O ex-arqueiro abordou ainda a estratégia jurídica empregada à época, afirmando que não foi ele quem selecionou o defensor que o representou no começo do litígio. “Na verdade, nem deveria ser eu a estar ali. Fizeram a escolha por mim”, narrou. Ele complementou que somente agora se sente à vontade para discutir o assunto com mais franqueza, embora ressalte a impossibilidade de mencionar nomes.

No decorrer da entrevista, foi levantada a questão sobre a existência de documentos referentes à comercialização de um de seus veículos, que teriam vindo à tona logo nas fases iniciais das apurações. Bruno confirmou ter conhecimento aprofundado do ocorrido: “Tenho muitas informações sobre isso”.

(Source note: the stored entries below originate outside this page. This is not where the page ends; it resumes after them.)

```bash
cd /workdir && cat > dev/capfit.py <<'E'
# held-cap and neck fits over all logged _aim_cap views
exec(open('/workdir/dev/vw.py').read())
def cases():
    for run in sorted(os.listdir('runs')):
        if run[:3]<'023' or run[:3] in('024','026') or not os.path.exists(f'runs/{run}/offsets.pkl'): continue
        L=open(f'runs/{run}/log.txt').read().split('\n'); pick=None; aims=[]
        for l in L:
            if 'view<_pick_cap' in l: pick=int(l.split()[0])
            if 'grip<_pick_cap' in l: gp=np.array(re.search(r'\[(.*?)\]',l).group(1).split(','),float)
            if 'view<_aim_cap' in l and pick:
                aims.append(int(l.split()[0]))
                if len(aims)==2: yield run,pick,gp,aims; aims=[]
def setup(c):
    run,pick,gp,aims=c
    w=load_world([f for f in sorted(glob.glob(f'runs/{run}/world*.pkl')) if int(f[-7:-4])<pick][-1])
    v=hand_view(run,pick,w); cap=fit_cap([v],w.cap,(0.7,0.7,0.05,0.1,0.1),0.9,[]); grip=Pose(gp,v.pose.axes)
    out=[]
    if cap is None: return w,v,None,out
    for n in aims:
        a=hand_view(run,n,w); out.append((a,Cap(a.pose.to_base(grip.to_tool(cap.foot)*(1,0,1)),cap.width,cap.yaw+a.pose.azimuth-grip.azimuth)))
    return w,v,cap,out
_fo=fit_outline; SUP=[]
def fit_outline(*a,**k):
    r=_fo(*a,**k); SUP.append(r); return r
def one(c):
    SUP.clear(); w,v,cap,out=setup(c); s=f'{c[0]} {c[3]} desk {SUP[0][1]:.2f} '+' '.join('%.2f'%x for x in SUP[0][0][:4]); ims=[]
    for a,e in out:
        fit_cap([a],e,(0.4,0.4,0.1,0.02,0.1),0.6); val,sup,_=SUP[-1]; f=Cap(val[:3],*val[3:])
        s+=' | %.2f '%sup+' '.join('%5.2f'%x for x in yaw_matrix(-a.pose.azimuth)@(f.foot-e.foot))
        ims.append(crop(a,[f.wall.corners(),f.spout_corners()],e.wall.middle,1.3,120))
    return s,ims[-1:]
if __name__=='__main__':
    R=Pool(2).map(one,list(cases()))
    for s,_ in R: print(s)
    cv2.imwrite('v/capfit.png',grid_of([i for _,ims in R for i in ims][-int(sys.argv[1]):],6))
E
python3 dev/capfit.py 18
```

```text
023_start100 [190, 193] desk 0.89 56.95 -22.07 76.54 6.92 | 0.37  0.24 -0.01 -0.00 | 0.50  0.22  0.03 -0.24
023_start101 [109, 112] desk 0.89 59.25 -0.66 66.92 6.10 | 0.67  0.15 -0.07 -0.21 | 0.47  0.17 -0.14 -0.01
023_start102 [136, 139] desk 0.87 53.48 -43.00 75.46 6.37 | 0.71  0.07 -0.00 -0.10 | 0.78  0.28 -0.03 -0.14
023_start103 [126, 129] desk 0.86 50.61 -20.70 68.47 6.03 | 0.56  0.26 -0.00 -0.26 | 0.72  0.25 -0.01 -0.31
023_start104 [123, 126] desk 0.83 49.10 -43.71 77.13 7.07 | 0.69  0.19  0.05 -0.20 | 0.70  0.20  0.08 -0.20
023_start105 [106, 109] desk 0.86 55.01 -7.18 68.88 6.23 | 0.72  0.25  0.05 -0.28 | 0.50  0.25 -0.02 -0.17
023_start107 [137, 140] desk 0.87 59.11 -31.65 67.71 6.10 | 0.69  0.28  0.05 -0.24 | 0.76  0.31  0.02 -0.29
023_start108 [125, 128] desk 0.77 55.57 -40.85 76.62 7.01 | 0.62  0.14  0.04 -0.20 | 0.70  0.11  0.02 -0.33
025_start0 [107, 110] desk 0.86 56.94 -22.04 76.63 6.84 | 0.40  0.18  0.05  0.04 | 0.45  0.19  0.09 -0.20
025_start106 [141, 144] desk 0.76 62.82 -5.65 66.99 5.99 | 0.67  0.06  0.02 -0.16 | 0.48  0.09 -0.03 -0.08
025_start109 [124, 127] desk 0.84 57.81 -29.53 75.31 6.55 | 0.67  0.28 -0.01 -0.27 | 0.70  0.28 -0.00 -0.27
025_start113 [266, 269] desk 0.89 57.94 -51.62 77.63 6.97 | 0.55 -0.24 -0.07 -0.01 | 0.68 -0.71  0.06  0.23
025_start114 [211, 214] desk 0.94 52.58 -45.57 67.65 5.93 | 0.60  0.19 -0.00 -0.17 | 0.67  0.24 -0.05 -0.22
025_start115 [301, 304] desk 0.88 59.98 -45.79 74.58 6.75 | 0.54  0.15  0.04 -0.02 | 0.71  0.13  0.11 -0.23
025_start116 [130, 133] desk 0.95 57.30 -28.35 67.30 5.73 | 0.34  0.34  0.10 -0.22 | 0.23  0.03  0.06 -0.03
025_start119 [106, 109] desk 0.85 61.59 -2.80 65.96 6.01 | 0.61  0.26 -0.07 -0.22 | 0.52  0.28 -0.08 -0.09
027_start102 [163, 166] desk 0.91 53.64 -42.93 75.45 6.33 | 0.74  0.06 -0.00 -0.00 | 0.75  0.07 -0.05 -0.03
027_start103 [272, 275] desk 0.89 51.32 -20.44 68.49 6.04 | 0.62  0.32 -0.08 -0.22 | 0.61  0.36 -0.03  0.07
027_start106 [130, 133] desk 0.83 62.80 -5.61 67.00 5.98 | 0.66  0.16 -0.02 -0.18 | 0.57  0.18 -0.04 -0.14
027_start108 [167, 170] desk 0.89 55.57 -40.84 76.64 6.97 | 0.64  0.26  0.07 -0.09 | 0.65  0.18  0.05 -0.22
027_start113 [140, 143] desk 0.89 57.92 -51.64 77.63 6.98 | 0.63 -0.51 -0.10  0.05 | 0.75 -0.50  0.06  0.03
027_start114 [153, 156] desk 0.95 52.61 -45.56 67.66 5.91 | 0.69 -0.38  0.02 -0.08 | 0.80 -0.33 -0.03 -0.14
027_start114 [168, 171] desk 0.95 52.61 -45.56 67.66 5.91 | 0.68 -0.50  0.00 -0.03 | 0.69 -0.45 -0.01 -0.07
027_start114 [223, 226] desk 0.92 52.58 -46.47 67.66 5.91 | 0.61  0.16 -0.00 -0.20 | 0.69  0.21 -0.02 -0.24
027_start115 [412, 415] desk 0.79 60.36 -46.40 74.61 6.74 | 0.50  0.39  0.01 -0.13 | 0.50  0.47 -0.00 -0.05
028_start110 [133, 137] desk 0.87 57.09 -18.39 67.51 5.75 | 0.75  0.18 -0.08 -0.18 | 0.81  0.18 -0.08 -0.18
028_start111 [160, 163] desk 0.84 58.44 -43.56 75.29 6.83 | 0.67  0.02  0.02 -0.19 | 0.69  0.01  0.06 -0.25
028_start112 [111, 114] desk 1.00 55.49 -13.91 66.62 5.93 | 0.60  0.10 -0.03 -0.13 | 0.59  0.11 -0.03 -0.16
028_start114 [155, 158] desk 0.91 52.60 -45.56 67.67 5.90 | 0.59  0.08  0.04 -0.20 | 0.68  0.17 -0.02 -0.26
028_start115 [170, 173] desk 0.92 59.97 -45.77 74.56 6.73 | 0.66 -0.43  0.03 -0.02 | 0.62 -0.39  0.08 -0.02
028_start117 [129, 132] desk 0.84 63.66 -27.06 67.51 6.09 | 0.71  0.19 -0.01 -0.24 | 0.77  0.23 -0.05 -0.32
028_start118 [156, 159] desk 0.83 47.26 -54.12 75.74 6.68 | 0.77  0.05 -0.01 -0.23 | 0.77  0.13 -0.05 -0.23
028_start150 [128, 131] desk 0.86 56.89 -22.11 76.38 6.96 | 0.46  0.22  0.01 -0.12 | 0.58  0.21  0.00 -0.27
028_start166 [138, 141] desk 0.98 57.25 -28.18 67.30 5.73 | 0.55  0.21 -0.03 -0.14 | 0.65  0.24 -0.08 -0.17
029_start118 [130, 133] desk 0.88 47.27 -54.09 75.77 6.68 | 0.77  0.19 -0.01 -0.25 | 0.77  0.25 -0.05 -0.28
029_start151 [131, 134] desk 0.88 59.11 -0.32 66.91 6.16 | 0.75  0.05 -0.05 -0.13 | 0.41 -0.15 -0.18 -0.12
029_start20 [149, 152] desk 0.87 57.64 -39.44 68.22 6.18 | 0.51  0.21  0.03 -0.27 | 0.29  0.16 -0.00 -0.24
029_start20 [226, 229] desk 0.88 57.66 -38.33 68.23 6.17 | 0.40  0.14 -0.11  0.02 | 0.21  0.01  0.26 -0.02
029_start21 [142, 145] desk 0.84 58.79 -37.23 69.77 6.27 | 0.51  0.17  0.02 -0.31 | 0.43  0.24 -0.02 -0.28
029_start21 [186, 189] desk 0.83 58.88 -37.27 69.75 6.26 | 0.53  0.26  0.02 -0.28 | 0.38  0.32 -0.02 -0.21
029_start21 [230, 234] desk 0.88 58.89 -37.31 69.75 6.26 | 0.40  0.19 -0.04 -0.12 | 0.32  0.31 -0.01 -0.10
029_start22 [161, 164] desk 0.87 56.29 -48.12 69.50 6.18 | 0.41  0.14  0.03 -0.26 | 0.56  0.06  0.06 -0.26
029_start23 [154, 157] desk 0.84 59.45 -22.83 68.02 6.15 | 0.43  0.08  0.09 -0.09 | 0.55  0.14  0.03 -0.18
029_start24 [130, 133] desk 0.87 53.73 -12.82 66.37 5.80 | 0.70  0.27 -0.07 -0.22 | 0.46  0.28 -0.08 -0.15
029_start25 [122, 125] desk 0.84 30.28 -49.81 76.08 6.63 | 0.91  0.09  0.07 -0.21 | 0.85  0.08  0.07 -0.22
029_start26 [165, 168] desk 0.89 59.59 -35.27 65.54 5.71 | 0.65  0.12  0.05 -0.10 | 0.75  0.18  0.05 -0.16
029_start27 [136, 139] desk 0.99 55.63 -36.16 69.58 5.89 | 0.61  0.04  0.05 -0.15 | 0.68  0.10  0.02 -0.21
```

Finalmente, o ex-goleiro reiterou suas críticas à forma como o processo foi conduzido, sustentando que, em sua percepção, o desenrolar dos fatos teria sido outro caso ele não fosse uma personalidade pública. “Se eu não fosse o Bruno, diante de um processo repleto de inconsistências, sequer seria detido”, declarou.

Bruno foi sentenciado a 27 anos e três meses de reclusão pelo homicídio de Elisa Samudio, crime que ocorreu em 2010. O cadáver da vítima jamais foi localizado.